Autor (i): Anthony Olugbenga ADARAMOLA, Peter Akinyemi KAYODE
JEL: E52, G21.
Cuvinte cheie: Monetary Policy, Banks, Manufacturing Firms, PDOLS, Causality.
Monetary policy variables are theoretically expected to exert significant positive or negative effect on performance of the capital market. Most empirical studies on the relationship between monetary policy and stock prices in Nigeria have not taken cognizance of the fact that the relationship can be sector-sensitive. This study was conducted to examine effect of monetary policy on stock prices of listed firms in Nigeria from a two-sector comparative perspective: banks and manufacturing. Specifically, the study examined effects of seven selected monetary variables on stock prices of 15 banks and 15 manufacturing firms listed on the Nigerian Stock Exchange between Q1 of 2006 and Q4 of 2019. We employed panel dynamic ordinary least squares and panel causality models to analyze average quarterly stock price (STP) and monetary policy variables. We found that for banks, broad money supply (M2), monetary policy rate (MPR), exchange rate (EXCH) and interest on savings (SDR) significantly affect stock price negatively (p =0.0147; p =0.0000; p = 0.0110 and p = 0.0003 for the variables respectively). We also found that Treasury bill rate (TBR) significantly affects stock price positively (p = 0.0000) while cash reserve ratio (CRR) and lending rate (LDR) have insignificant effect on stock prices of banks. For manufacturing firms, MPR negatively and significantly affected stock prices (p=0.0110) but M2, Treasury bill rate, EXCH, LDR, CRR and SDR have insignificant effect on stock prices.
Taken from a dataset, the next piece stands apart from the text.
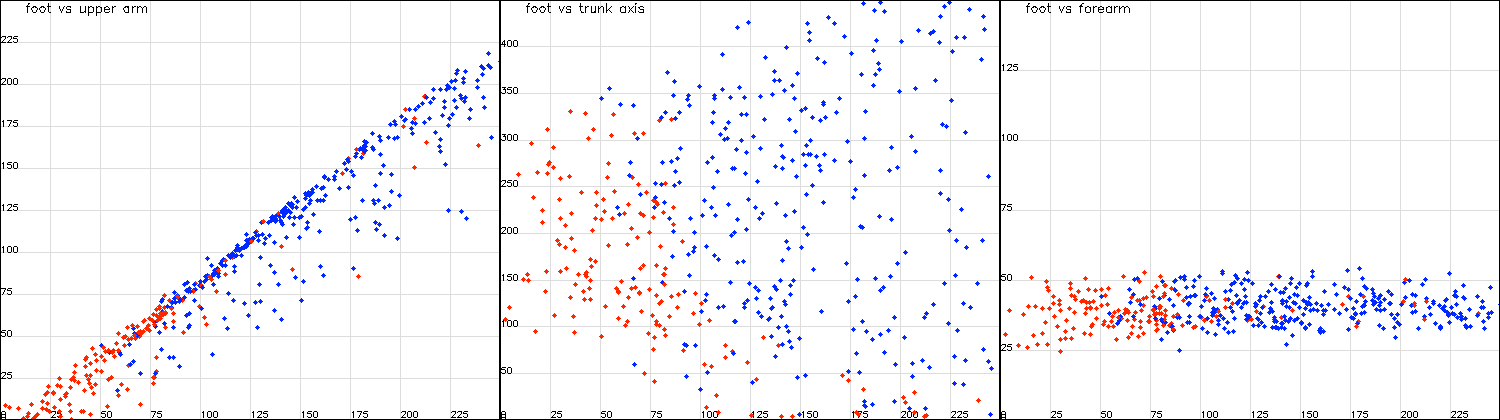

All monetary policy variables except broad money supply have causal relationship with stock prices of banks but only exchange rate has causal relationship with with STP for manufacturing firms. We concluded that monetary policy significantly affects stock prices of Nigerian banks and manufacturing firms.. However, the effect is more pronounced in the banking industry than in manufacturing firms. It was also concluded that the effect of monetary policy on stock prices of banks is markedly different from that of manufacturing firms. The study recommended a disaggregated, sector sensitive monetary policy, a monetary policy re-appraisal and a reduction in monetary policy lags.